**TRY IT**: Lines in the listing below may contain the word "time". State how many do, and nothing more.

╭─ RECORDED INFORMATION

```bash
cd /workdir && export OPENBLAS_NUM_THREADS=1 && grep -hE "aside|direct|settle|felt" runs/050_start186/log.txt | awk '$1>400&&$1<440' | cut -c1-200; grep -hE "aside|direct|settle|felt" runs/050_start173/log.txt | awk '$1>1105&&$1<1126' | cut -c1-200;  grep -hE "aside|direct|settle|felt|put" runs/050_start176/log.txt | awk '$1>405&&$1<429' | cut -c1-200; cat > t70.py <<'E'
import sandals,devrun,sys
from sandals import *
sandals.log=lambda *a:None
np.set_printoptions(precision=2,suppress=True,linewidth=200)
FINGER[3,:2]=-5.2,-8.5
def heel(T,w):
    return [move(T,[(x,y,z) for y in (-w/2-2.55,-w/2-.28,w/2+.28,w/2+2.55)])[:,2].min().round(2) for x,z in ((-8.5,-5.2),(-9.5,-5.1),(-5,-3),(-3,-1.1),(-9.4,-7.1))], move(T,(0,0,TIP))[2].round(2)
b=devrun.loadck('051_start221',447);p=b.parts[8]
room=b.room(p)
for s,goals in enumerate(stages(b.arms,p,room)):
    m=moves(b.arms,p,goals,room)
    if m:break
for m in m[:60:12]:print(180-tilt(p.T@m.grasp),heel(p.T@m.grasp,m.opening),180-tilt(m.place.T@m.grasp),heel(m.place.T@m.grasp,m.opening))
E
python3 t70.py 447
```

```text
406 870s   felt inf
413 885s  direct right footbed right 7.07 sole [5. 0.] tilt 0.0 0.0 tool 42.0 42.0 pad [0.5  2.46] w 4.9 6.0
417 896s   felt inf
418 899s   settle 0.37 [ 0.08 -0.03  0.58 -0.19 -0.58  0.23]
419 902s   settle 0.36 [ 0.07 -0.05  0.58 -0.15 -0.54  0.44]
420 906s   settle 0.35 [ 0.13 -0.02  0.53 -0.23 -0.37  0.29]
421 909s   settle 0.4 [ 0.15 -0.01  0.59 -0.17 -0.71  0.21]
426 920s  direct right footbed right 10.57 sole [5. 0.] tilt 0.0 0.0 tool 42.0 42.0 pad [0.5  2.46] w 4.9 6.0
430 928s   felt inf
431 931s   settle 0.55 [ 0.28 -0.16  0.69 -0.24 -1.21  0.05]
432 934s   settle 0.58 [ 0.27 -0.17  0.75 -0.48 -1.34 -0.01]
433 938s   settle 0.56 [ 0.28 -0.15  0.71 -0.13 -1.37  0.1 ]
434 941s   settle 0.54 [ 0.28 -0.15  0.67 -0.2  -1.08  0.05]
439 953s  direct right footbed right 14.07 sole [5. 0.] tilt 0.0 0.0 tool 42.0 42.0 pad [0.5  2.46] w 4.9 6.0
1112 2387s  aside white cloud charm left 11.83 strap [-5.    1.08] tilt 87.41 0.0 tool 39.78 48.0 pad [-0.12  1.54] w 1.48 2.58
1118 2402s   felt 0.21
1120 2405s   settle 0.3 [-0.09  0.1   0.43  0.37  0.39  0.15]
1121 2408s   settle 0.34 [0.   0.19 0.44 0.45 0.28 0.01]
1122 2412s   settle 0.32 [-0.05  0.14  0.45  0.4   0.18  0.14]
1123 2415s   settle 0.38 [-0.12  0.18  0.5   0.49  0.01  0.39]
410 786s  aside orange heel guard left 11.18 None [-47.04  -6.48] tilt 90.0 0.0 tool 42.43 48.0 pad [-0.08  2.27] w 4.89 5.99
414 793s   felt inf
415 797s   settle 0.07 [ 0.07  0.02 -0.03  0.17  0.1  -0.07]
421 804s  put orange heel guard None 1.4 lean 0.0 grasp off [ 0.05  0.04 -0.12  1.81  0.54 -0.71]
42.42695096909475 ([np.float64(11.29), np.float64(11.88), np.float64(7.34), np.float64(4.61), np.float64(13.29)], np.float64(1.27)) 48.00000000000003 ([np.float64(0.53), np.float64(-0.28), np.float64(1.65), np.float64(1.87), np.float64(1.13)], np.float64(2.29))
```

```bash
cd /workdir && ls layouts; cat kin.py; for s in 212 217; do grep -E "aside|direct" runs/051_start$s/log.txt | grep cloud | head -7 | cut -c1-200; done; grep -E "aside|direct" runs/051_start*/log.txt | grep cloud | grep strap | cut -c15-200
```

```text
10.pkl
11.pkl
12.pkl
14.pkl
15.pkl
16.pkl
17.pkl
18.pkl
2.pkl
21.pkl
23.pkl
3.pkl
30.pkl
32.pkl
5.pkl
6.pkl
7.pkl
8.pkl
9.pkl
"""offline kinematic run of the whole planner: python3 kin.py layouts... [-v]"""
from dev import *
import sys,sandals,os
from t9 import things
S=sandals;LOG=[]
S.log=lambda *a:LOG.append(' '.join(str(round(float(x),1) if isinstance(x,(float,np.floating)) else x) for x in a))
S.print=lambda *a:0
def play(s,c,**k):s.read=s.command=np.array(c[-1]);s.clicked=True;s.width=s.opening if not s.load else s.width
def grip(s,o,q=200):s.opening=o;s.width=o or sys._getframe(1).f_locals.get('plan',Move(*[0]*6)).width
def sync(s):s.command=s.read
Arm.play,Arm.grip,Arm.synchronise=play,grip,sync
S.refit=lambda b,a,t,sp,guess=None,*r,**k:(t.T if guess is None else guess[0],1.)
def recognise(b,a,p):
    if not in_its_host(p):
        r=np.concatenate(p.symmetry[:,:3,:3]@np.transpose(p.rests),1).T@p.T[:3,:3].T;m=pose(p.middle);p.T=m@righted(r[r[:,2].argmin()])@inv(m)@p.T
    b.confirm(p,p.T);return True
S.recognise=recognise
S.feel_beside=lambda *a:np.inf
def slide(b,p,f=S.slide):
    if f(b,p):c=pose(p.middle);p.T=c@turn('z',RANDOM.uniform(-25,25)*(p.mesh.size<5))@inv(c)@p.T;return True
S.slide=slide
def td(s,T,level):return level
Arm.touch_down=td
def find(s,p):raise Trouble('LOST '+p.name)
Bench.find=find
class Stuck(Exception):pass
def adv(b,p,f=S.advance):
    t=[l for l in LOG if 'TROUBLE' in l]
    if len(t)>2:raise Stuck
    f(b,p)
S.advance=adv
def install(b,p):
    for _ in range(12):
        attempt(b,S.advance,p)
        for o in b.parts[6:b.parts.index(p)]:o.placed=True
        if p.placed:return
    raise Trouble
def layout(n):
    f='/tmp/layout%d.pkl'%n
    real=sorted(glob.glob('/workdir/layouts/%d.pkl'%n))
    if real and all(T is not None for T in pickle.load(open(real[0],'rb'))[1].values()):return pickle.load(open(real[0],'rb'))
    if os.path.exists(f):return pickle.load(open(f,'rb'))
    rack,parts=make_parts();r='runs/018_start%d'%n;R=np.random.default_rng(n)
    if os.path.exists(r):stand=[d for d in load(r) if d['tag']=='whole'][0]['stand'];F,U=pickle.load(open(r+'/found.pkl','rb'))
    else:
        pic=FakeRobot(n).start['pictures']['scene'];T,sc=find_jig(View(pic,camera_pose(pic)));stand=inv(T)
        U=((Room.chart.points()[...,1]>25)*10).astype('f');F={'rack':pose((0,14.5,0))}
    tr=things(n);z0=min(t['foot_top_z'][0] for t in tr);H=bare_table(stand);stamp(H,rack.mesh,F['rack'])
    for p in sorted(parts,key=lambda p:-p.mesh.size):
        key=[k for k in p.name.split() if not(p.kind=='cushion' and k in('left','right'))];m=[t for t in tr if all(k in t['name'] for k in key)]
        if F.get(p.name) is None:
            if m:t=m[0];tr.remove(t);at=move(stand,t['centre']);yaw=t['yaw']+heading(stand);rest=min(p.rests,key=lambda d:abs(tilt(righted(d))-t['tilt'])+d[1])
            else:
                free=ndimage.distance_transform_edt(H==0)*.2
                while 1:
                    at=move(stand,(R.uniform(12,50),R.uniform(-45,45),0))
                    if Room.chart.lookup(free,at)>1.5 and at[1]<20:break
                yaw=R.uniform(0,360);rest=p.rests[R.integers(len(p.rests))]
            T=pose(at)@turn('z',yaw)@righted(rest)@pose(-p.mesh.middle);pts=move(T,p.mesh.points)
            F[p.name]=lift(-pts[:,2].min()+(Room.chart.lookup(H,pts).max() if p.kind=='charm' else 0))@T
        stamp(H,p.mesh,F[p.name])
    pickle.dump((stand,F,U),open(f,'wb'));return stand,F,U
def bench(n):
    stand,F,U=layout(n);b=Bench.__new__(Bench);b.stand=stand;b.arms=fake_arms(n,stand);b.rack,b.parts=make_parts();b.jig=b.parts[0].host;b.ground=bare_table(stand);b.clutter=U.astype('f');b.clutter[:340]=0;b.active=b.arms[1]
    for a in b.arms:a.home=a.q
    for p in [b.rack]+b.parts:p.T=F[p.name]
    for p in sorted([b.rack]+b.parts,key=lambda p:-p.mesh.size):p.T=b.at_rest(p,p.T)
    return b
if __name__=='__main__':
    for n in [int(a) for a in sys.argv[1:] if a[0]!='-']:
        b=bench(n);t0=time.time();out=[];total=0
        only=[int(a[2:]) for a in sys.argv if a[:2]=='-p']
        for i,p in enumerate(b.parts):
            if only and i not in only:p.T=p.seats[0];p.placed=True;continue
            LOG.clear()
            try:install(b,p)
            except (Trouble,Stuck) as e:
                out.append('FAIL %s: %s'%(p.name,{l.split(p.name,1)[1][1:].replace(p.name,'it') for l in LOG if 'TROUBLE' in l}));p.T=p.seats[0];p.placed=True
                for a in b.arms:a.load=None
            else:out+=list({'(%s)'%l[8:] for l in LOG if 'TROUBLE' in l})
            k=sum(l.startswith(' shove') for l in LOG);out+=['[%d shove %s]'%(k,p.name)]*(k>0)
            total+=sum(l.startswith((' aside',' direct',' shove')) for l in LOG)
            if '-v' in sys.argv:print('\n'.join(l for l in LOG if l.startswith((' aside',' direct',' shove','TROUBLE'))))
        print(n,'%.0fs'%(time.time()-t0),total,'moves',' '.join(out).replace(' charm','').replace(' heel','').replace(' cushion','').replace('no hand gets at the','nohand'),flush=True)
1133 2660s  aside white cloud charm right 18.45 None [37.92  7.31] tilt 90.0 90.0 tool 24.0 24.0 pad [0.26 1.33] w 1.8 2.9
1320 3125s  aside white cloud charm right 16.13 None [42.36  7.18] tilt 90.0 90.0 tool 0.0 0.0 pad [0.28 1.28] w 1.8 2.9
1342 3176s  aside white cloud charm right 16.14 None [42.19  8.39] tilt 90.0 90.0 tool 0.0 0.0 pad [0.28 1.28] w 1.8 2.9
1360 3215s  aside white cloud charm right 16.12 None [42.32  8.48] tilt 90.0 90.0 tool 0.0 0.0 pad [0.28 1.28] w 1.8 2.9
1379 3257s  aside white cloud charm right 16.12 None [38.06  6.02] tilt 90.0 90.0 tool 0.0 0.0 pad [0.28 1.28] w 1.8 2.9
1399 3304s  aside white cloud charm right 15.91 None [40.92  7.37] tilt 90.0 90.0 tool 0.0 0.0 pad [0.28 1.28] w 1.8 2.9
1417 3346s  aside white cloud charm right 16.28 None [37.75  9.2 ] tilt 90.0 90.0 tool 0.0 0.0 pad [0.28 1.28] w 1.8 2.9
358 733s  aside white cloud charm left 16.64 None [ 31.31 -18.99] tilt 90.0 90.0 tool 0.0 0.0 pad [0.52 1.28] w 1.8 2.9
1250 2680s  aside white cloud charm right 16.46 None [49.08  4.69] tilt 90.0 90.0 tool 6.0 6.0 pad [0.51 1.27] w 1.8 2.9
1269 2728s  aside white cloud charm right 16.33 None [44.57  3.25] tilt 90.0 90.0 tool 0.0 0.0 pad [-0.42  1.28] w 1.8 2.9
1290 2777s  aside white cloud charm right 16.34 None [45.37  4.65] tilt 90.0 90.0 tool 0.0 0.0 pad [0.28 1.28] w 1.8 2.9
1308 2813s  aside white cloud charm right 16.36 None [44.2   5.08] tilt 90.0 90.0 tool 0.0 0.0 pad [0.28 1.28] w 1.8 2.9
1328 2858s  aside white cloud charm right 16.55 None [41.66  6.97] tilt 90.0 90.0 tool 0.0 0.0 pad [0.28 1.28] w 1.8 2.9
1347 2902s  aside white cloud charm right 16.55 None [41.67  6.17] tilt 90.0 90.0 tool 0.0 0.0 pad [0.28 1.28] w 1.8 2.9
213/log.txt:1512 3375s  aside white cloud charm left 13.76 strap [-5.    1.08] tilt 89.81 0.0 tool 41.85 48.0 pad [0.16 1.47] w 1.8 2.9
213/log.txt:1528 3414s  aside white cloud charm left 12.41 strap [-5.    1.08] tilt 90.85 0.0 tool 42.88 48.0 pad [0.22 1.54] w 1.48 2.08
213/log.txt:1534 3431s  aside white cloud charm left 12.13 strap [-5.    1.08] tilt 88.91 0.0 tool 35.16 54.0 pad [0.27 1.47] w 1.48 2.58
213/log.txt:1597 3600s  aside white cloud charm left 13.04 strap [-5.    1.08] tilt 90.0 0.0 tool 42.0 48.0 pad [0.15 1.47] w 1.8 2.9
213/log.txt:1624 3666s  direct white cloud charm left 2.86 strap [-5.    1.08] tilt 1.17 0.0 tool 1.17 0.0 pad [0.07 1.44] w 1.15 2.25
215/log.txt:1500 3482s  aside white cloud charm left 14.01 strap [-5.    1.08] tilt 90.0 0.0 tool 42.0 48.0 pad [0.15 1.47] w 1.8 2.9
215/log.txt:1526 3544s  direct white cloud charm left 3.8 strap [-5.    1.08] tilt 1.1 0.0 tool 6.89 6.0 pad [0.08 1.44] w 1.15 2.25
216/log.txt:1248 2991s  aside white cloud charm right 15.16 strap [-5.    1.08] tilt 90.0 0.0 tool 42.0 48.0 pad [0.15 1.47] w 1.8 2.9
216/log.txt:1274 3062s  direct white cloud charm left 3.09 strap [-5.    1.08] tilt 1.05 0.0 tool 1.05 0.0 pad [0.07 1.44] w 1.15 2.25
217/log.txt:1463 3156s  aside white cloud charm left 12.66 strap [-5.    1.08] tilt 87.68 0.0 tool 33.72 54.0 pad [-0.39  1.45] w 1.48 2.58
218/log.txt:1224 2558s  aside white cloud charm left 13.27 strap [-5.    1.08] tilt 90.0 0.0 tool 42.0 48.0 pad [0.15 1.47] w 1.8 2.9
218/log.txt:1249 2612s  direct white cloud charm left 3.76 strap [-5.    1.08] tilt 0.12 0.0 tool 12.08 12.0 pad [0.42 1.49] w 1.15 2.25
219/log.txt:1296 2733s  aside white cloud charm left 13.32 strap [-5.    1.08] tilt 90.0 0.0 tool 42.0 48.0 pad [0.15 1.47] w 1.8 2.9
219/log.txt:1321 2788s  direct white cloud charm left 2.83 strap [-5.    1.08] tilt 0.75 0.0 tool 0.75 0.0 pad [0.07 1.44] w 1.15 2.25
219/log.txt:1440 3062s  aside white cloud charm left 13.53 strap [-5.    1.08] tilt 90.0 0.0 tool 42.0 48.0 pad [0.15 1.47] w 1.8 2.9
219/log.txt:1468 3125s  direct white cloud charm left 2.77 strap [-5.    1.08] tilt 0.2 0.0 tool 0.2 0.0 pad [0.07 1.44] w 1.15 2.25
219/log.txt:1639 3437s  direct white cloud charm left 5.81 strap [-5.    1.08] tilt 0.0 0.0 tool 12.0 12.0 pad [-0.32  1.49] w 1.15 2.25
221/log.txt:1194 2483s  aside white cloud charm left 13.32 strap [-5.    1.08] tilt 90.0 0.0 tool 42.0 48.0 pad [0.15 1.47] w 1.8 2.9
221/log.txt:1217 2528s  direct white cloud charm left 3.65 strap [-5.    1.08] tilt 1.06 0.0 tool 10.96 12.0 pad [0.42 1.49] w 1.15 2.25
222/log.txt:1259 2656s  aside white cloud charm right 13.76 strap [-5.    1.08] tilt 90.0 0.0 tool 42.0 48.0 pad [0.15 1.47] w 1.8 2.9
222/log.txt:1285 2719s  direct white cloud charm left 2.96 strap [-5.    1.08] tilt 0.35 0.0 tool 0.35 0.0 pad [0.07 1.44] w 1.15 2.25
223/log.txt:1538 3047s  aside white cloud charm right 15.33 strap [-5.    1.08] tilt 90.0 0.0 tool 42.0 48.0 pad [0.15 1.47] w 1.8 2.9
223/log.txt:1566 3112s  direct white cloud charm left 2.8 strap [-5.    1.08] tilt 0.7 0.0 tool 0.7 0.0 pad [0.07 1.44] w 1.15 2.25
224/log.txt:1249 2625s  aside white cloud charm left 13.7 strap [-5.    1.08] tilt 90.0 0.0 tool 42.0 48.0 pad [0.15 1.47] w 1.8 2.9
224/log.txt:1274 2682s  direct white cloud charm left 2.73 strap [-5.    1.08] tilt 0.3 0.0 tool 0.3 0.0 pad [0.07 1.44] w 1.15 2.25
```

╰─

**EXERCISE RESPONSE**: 2